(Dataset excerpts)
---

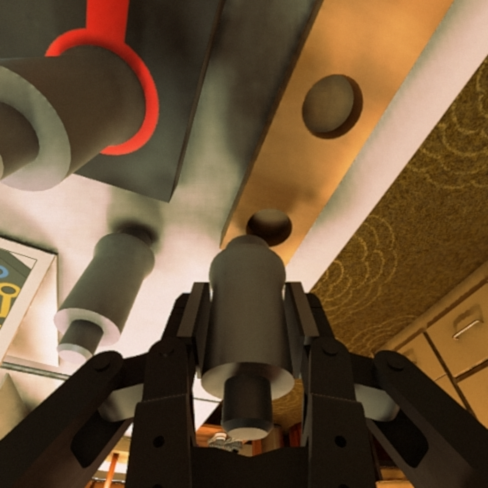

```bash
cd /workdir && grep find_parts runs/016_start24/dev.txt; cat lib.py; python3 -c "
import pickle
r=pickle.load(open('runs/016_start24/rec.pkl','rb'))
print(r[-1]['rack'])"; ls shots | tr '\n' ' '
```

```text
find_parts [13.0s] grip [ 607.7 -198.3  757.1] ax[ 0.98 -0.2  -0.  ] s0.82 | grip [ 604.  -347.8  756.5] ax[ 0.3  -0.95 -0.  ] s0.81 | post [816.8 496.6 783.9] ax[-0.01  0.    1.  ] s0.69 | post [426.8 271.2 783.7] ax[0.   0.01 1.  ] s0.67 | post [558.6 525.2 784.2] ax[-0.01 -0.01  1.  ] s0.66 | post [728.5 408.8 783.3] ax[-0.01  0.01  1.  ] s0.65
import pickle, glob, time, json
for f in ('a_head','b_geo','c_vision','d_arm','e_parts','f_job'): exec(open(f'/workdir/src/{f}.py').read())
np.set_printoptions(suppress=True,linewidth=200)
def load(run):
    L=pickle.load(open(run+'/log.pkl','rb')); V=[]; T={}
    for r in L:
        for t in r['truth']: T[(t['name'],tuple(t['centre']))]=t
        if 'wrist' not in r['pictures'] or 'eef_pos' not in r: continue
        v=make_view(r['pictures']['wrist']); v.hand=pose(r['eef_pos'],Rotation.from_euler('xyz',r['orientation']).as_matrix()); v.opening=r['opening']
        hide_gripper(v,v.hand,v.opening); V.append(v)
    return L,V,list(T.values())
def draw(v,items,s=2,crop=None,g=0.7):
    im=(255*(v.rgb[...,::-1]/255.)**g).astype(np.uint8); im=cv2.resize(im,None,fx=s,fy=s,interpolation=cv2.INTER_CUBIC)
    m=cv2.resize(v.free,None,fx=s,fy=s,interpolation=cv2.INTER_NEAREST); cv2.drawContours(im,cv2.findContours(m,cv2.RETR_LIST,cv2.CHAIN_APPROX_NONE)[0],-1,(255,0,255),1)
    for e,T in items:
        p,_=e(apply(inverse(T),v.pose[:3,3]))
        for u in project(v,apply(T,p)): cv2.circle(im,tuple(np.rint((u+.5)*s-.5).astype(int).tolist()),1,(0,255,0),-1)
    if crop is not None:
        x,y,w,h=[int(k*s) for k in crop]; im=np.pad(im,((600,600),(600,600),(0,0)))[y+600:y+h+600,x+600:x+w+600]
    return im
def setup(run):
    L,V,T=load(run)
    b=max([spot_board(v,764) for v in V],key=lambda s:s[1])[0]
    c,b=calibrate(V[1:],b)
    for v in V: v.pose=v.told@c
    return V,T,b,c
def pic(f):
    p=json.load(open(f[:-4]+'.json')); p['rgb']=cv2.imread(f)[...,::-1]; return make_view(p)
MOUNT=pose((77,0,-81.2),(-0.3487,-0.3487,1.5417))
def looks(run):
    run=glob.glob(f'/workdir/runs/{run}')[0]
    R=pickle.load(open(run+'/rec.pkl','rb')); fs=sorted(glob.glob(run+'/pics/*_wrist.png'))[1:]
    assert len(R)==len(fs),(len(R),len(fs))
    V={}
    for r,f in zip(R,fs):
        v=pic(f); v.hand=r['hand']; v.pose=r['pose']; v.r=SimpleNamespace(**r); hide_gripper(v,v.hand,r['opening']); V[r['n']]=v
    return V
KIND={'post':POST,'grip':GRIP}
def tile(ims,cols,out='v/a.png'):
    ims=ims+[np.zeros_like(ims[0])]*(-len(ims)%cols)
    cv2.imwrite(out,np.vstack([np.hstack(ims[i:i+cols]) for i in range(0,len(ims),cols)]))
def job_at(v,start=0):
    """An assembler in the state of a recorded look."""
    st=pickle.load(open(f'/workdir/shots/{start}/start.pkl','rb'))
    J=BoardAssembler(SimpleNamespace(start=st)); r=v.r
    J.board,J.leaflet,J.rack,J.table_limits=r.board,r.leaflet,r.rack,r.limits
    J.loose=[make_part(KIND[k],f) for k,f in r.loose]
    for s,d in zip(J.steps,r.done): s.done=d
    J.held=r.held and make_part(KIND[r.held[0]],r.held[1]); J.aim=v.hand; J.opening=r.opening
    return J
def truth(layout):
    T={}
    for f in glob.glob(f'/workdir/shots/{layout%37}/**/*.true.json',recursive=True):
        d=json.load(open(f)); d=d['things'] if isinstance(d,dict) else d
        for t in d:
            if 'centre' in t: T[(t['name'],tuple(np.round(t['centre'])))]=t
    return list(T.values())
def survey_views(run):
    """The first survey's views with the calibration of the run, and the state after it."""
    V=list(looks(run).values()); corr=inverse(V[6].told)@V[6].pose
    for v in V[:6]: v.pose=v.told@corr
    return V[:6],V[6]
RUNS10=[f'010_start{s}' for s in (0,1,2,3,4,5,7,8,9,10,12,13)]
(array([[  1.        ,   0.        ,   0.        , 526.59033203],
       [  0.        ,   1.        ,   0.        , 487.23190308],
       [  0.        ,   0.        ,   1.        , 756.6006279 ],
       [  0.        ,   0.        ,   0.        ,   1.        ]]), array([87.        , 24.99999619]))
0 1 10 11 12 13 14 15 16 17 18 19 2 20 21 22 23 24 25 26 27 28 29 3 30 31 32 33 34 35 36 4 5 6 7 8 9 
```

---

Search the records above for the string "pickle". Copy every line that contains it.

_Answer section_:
import pickle
r=pickle.load(open('runs/016_start24/rec.pkl','rb'))
import pickle, glob, time, json
    L=pickle.load(open(run+'/log.pkl','rb')); V=[]; T={}
    R=pickle.load(open(run+'/rec.pkl','rb')); fs=sorted(glob.glob(run+'/pics/*_wrist.png'))[1:]
    st=pickle.load(open(f'/workdir/shots/{start}/start.pkl','rb'))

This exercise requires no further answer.